Dalam studi terbarunya berjudul "Looking Beyond the Covid-19 Crisis" yang dirilis pada April lalu, Rabobank memperkirakan virus corona juga bakal menyerang aspek kewirausahaan dalam perekonomian, karena turunnya aktivitas riset perusahaan besar.
Sebagaimana diketahui, riset perusahaan berujung pada produk destruktif nan kreatif, untuk membuat proses produksi dan operasi perusahaan menjadi lebih efisien berkat temuan-temuan baru. Pemangkasan dana divisi Riset dan Pengembangan akibat pandemi bakal memukul sisi ini.
"Karena pengalihan risiko tersebut memiliki andil dalam kewirausahaan, dampak jangka panjang krisis seperti yang telah kami sebutkan adalah bisa mengurangi jiwa kewirausahaan," tulis bank UMKM-nya Belanda tersebut.
Program vokasi bisa menjadi celah, mengingat posisinya sebagai pendidikan formal yang tak hanya melatih tenaga kerja terampil, melainkan juga berjiwa wirausaha. Dari kolam vokasi berpeluang muncul produk creative destruction, tatkala korporasi pilih mengejar efisiensi.
Dalam buku Enterprise Education in Vocational Education (2015), Daniele Morselli menyebutkan bahwa UMKM memainkan peran penting dalam mendorong inovasi dan pembukaan lapangan kerja di tengah masyarakat global yang kini menjadi 'masyarakat wirausahawan' dan bukan 'masyarakat karyawan'.
Mengacu pada riset Audretsch berjudul "Innovation and Technological Change" (2003), dia menunjukkan bahwa inovasi lebih mungkin terjadi di kalangan UKM, ketimbang di fasilitas R&D perusahaan besar. Pasalnya, UKM dituntut untuk berinovasi agar bertahan di pasar.
Hal demikian hanya bisa muncul dari jiwa wirausaha, yang utamanya bergerak di sektor teknologi sebagai sektor yang banyak menyerap pekerja dari sekolah vokasi. "Sekolah vokasi memiliki posisi yang utama untuk mendukung inovasi UKM," ujar Daniele.

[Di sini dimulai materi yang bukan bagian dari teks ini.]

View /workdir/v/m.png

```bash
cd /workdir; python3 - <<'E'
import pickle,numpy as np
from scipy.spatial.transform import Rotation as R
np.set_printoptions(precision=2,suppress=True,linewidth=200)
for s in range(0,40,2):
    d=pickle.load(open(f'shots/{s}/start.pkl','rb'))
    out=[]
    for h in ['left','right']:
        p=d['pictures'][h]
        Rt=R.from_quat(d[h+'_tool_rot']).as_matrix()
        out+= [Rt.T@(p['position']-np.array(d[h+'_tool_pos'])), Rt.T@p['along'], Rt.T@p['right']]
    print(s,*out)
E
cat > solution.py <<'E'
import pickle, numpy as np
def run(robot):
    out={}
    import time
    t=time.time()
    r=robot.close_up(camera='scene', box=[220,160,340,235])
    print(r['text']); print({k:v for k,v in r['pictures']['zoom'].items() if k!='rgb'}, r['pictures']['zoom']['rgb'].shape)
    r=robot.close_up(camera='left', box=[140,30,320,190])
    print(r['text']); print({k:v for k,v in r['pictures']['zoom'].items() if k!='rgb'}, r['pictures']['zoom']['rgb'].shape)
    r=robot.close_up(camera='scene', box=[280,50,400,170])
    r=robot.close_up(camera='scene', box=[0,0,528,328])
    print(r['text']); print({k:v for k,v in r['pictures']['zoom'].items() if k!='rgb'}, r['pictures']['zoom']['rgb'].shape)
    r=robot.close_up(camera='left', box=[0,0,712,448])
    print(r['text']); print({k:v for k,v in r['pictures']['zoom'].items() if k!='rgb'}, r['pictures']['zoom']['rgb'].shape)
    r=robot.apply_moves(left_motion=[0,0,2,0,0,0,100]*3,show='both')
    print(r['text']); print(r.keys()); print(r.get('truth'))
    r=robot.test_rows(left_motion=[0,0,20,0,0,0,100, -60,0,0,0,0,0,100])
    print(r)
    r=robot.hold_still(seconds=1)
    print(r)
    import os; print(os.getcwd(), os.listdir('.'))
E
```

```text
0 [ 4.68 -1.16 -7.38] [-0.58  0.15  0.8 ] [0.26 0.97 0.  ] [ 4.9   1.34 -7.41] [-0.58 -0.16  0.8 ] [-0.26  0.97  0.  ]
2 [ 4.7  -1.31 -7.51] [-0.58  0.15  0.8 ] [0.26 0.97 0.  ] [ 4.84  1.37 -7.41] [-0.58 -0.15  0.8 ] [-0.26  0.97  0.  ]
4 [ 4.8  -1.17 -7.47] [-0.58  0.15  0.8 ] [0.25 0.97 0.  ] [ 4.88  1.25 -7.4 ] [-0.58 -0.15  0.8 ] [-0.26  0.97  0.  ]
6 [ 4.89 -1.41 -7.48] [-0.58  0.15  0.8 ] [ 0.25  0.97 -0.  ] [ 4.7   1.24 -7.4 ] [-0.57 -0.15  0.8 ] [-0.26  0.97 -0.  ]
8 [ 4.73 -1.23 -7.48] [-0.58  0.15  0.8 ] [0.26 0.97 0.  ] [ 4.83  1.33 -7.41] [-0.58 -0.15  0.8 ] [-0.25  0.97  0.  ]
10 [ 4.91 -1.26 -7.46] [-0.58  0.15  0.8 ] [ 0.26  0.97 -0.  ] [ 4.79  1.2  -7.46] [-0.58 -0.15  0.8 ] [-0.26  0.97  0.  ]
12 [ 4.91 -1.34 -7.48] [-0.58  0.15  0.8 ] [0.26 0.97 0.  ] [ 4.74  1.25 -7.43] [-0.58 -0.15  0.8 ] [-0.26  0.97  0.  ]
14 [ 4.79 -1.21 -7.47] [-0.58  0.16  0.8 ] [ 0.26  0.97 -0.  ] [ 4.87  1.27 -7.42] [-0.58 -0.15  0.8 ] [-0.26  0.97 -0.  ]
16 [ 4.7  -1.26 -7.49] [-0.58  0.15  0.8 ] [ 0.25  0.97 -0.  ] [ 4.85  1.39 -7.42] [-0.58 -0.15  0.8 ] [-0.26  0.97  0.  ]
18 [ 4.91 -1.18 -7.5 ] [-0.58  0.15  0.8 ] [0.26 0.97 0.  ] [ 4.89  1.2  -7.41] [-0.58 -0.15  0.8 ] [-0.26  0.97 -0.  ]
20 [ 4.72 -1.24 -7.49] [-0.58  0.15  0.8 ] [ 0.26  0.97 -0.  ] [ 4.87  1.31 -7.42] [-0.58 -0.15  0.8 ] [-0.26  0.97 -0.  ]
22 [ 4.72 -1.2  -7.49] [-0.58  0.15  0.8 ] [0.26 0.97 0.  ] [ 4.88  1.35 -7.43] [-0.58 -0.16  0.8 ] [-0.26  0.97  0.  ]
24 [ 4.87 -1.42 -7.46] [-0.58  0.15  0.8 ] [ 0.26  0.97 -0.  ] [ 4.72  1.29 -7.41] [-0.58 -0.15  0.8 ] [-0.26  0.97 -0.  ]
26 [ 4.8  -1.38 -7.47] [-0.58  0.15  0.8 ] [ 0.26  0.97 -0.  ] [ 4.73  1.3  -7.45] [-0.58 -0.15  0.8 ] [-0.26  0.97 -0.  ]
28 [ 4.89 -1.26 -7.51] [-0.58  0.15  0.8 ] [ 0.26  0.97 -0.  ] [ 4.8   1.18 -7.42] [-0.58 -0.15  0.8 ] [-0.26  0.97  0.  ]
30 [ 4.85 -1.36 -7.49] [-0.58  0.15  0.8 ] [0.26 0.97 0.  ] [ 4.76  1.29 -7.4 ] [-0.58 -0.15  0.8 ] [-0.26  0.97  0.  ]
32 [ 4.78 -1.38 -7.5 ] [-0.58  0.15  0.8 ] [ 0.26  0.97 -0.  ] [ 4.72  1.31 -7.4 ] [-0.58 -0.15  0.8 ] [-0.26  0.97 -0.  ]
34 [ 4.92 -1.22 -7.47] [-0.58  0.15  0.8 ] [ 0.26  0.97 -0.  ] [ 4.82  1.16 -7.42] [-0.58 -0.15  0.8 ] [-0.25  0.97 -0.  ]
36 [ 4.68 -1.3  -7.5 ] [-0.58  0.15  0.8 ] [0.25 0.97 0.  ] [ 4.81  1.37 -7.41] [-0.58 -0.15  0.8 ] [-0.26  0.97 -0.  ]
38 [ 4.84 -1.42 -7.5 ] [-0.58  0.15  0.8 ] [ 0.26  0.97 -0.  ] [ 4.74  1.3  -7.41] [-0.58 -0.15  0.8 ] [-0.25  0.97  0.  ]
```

Artinya, ketika aktivitas riset korporasi menurun akibat pandemi, program vokasi bisa menjadi mutiara yang bersinar dengan produk inovasi dari para lulusannya, terutama yang terserap di UMKM sektor teknologi atau perusahaan rintisan digital (startup) sebagaimana disinggung di atas.
Di era new normal, posisi digital ini menjadi kunci karena membentuk pola interaksi konsumsi dan produksi dengan berbasis teknologi digital, setelah pelaku usaha dan konsumen "dipaksa" migrasi ke ranah digital sebagai konsekuensi penjarakan sosial (social distancing) saat ini.